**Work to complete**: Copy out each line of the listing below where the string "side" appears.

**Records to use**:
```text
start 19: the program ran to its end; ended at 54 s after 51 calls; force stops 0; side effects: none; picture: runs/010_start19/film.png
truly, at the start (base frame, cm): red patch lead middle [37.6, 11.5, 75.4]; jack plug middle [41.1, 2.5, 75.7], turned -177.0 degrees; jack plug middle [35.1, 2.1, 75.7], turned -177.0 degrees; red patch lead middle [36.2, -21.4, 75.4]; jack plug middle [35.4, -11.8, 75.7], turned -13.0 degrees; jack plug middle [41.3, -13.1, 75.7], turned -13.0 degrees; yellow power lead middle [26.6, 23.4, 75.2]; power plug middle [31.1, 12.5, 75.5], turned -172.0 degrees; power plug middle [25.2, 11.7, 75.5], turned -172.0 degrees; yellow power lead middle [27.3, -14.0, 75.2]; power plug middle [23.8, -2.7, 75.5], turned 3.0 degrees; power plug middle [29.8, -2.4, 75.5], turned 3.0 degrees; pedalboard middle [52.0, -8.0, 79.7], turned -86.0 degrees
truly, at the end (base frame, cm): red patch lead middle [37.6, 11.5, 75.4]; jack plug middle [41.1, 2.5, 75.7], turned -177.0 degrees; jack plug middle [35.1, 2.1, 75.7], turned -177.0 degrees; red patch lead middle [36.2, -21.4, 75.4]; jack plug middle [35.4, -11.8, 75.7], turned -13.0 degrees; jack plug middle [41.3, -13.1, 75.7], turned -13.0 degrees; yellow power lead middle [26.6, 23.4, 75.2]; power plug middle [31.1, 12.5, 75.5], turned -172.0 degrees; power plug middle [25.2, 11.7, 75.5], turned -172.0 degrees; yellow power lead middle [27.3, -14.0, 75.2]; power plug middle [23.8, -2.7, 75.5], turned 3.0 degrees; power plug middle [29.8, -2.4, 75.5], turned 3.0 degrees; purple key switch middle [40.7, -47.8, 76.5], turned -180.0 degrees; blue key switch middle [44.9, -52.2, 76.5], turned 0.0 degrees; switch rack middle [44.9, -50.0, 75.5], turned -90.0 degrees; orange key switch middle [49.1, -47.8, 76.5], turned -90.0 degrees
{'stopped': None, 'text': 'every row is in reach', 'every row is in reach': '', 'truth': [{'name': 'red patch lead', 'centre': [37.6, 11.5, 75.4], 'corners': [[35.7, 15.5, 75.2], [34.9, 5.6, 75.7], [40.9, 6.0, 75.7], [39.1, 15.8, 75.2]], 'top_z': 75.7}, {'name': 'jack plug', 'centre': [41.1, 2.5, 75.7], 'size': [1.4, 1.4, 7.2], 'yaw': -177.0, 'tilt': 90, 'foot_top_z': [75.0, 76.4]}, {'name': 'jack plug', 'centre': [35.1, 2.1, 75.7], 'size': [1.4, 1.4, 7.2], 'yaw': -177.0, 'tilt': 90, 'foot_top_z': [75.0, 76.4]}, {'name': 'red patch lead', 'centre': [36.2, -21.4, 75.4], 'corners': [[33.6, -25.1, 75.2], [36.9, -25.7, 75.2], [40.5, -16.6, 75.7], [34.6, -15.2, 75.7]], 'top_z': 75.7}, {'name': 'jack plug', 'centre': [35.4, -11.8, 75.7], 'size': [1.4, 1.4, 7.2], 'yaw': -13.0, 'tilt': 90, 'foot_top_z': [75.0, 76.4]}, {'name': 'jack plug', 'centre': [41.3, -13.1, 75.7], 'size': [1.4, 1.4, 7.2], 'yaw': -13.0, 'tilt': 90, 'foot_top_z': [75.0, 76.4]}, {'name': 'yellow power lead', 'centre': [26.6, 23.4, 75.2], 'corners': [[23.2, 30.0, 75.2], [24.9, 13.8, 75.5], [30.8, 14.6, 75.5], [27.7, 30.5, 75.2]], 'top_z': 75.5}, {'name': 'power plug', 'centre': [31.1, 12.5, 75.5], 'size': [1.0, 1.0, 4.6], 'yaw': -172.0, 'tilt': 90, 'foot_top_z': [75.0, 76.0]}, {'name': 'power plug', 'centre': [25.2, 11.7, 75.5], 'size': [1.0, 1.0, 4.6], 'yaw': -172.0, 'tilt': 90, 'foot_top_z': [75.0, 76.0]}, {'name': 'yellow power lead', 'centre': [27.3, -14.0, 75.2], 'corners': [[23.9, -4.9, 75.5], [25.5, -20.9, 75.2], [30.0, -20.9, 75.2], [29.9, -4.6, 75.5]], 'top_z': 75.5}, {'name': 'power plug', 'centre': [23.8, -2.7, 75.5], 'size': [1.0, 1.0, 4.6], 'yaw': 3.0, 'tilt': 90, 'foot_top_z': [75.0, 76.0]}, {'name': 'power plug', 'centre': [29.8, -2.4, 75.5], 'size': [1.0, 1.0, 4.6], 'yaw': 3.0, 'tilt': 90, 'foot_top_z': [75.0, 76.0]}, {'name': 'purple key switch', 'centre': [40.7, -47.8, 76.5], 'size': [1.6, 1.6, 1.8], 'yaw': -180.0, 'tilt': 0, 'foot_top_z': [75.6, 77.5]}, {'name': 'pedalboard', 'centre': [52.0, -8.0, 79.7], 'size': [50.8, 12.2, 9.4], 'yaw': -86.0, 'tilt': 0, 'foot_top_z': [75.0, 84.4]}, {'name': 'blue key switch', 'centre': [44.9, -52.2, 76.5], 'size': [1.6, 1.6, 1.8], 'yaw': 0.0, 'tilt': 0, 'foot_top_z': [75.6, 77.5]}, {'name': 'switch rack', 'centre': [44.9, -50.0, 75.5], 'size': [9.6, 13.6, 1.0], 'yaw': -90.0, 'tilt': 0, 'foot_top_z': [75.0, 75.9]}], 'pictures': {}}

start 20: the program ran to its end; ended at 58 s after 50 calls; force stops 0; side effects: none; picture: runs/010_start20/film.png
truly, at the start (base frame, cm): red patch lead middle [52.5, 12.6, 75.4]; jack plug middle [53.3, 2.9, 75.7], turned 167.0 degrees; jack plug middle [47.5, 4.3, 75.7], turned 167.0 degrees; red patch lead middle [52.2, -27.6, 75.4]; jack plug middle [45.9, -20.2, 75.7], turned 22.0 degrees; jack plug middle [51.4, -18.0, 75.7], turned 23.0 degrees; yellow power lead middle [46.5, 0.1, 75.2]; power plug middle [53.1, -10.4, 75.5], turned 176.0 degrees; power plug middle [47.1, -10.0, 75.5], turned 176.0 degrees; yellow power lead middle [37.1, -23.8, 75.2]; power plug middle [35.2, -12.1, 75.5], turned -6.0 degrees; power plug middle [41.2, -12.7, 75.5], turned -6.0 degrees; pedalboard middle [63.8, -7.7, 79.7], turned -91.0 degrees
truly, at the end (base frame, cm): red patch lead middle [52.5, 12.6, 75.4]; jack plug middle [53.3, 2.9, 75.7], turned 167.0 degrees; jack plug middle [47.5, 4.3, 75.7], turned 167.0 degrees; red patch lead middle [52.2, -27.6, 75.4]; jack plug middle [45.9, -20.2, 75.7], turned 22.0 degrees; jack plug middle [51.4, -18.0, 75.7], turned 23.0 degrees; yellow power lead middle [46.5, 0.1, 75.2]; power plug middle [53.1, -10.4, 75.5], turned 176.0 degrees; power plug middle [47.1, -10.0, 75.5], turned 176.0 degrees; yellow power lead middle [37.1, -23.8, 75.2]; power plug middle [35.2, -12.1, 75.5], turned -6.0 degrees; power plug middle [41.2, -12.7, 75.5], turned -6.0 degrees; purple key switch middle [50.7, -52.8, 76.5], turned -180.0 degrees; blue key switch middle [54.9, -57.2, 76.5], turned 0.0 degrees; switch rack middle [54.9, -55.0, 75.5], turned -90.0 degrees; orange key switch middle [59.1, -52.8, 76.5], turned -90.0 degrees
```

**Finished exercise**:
start 19: the program ran to its end; ended at 54 s after 51 calls; force stops 0; side effects: none; picture: runs/010_start19/film.png
start 20: the program ran to its end; ended at 58 s after 50 calls; force stops 0; side effects: none; picture: runs/010_start20/film.png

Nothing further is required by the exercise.